Overview

JetroEco, as an initiative to make commercial aviation more sustainable and eco-friendly, would be of little purpose if the safety of the solution and the stakeholders were not adequately ensured. Thus, it was essential to look into all aspects of the processes and workspace practices to make sure safety is prioritised.

Project Design

The Microorganism

JetroEco bases itself on the organism Yarrowia lipolytica, a spore-forming oleaginous yeast, not only for metabolic engineering potential but also for the low risk it poses for human safety and the environment.

Yarrowia lipolytica is classified as a BSL-1 organism by the United States Public Health Service and is granted the Generally Recognised As Safe (GRAS) status by the U.S. Food and Drug Administration (USDA). It has also been concluded that Y. lipolytica has the equivalent level of non-pathogenicity as S. cerevisiae^[1]. The organism’s BSL-1 status and its inability to produce toxins make it suitable for use in large-scale production facilities under conditions not exceeding the Good Industrial Large-Scale Practice (GILSP) level of physical containment.

The Approval

Before we started our experiments, it was vital to get the approval of our institute’s biosafety committee as per the revised Regulations and Guidelines for Recombinant DNA Research and Biocontainment, 2017. So, we had meetings with our institute’s biosafety committee head Dr. Sunish Radhakrishnan and filled out the respective Biosafety Clearance forms with the help of our primary PI Prof. Saikrishnan Kayarat. Only after this approval did we start our experiments.

General Lab Safety

Owing to Y. lipolytica being a Risk Group-1 organism^[2], the JetroEco project would primarily allow working in BSL-1 workspaces. As a part of this, the wet lab team had to adhere to certain guidelines and precautions while working on biological organisms:

• Smoking, eating and drinking were not allowed in the laboratory.
• It is mandatory to wear appropriate protective gear. Long hair should be tied back.
• Mouth pipetting is prohibited.
• Washing of hands regularly is necessary.
• Wearing gloves is mandatory, except for when operating an electric/gas burner.
• Protection glasses should be worn, more so when using UV light.

It is also important to stay vigilant while working with the various instruments in labs, to prevent any cases of harm while operating:

• Centrifuge: Potential risk of injury. Always ensure that the centrifuge is balanced and the lid is in place before running.
• Electrophoresis Tank: Potential risk of electrocution.
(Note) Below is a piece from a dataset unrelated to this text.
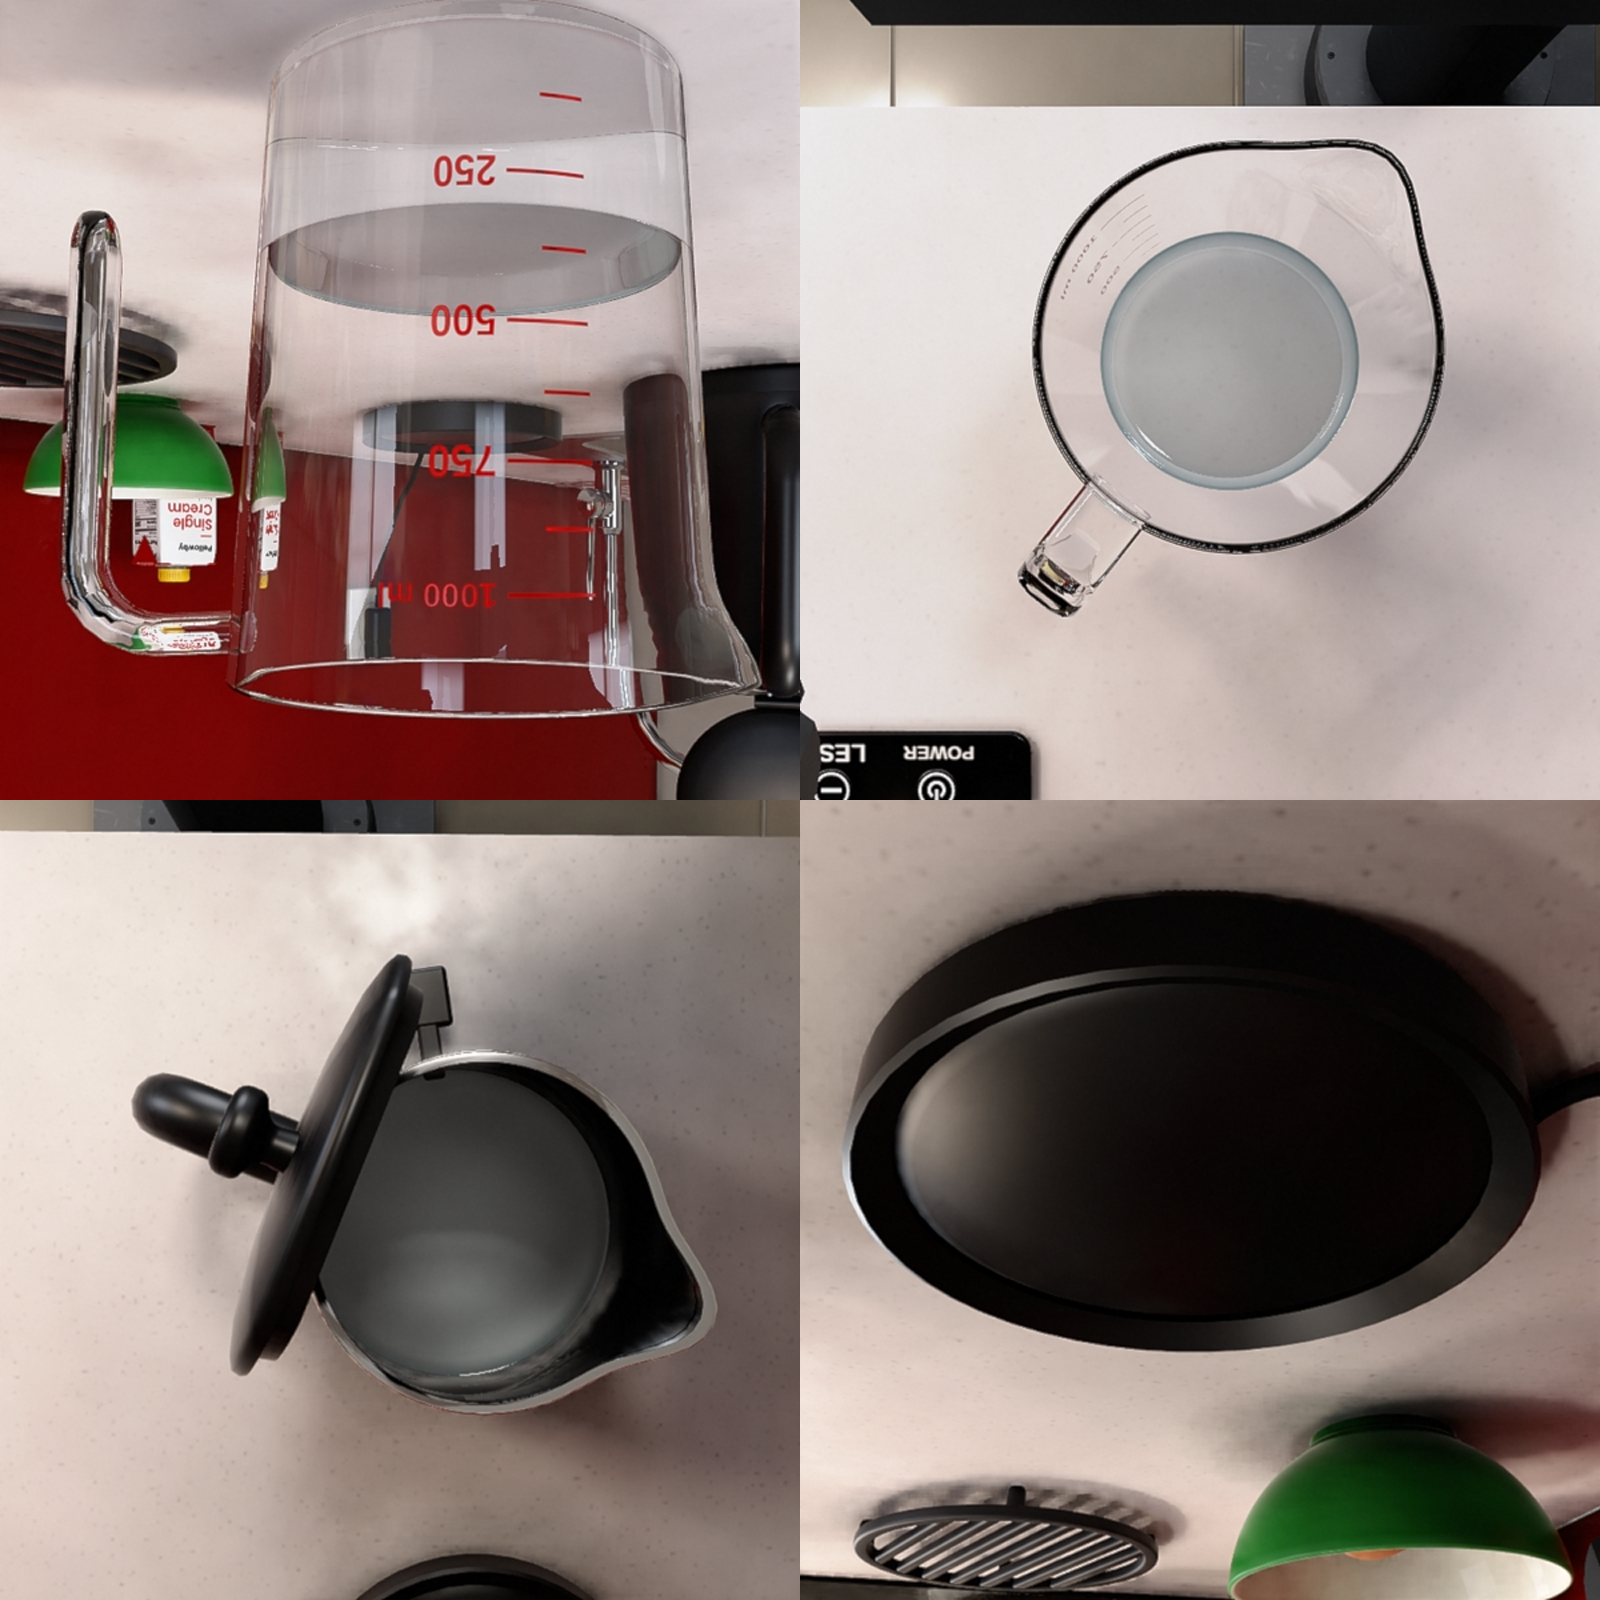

Always keep the safety lid on the cell before switching it on.
• Water Baths: Potential risk of electrocution or burns. Always check if the bath apparatus is in good condition before use.
• Ethidium Bromide: Potential contamination and exposure to a CMR substance. All such use should be confined to a specific workspace, with an appropriate disposal system.
• Chemical Fumehood: Possible case of inhaling toxic chemicals.

The team also ensured that the waste generated during the wet lab cycle was disposed off in an appropriate manner:

• Common Waste.
• Biological Waste: Sterilized with bleach and ethanol before disposal
• EtBr Waste: Discarded in separate containers and disposed of independently.

In order to work in a sterile environment, we conducted our experiments in biosafety cabinets (BSCs). These cabinets were disinfected before and after use with ethanol and were sterilized with UV light after the completion of the protocol within them.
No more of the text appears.